I’ve been a Minister with the Universal Life Church since August 2000, when my dear friend, mentor and Goddess Mother, Evelyn Hall, gave me a blessing and invitation to perform my own ceremonies after completing a 3 day Vision Quest ceremony with her, as well as several years of guided inquiry into my relationship with my spirit and most authentic self. While that Vision Quest ceremony was filled with many beautiful insights and a few vivid dreams, the gist of the message that I was able to receive from my time by myself in the Santa Cruz mountains was that I was on the right path. The message was exactly this, “Keep going. You’re on the right path.” And I was like, “Ok.”
I wish that I was someone that had cool, wild, technicolor visions, but it’s never been the case. It’s always just very simple, low key direction…”Do this thing, don’t do that. It’s like this, not like that.” And I’m so grateful for the simplicity actually. It’s not confusing. I can’t say or explain where the knowledge comes from, but if I allow myself to get quiet enough to hear it, it’s always there. Sometimes it becomes clear that I need to make major, sometimes controversial, changes in my life, like drop out of school or leave behind a whole community of friends or just not go back to a job ever (even if I don’t have another job lined up) or leave a relationship without a word and move across the country. I’ve done all those things because I trusted myself to listen and to know my right timing for making moves and shifts in my life.
What’s different for me 15 years later is that I get in fewer situations where I must dramatically walk away because I am done doing anything that I don’t really want to do, and I am much better at taking care of myself and putting my own needs first. I have a bit more wisdom to avoid ever arriving at a place where I just can’t take it anymore. I am incredibly thankful for that wisdom.
I LOVE helping people. It’s such a pleasure to do so and when I know that I have the heart, the skills and the ability to dramatically improve a situation or other persons experience of something, it makes me so happy to offer that. As long as I am in alignment with the offerings I make, my life is good and happy. “Helping” just feels like living my life in a good, happy way when I do it in a way that works for me. The key I have found is that I usually wait until I am asked to help. Assuming someone needs help and making it my mission to provide that help above and beyond my own needs or capacity has never resulted in a good way for me.

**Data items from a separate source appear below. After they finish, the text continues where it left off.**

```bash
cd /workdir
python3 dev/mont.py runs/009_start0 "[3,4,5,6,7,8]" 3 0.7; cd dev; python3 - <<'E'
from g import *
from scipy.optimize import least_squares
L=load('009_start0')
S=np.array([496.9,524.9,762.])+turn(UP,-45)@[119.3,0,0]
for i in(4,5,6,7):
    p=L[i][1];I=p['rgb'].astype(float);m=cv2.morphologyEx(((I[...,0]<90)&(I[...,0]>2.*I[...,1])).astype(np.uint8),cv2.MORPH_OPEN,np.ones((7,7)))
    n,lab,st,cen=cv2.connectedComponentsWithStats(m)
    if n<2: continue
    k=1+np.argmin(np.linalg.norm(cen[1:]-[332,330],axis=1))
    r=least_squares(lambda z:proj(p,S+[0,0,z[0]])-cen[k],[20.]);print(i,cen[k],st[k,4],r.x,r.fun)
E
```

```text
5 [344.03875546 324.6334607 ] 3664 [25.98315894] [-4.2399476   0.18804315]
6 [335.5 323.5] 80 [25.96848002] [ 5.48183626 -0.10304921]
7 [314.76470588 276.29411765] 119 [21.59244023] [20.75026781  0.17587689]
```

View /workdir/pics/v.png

I don’t take it lightly when someone asks me for help in an authentic way. I’m completely honored to be a person that people ask for help from. It often moves me to tears when I’m asked to help in a good way. It is an honor to help someone in a way that is helpful to them. I also do not always say yes, and it is a huge relief, because in order to be a happy person, I must say no often and unequivocally.
At 23, when I was offered this certificate that said I was a Minister, I wondered to myself why I would ever want to perform ceremonies…not in a negative way, just an honest inquiry. As far as I know, a minister is someone who may be available to help a person or group or community with anything that they ask for help with or seek guidance about.
It’s a beautiful thing that anyone can become a Minister with the Universal Life Church. The only requirement is that you want to and you fill out their online form. It takes 25 seconds.
I decided to renew my Ministry credentials today. I am honored, inspired and extraordinarily moved to perform ceremonies that I’m in alignment with when I’m asked to do so in a way that feels good. It’s clicking a button on a website and a piece of paper, but it also represents years of soul searching, healing, determination, hard work and living my life the best way I know how.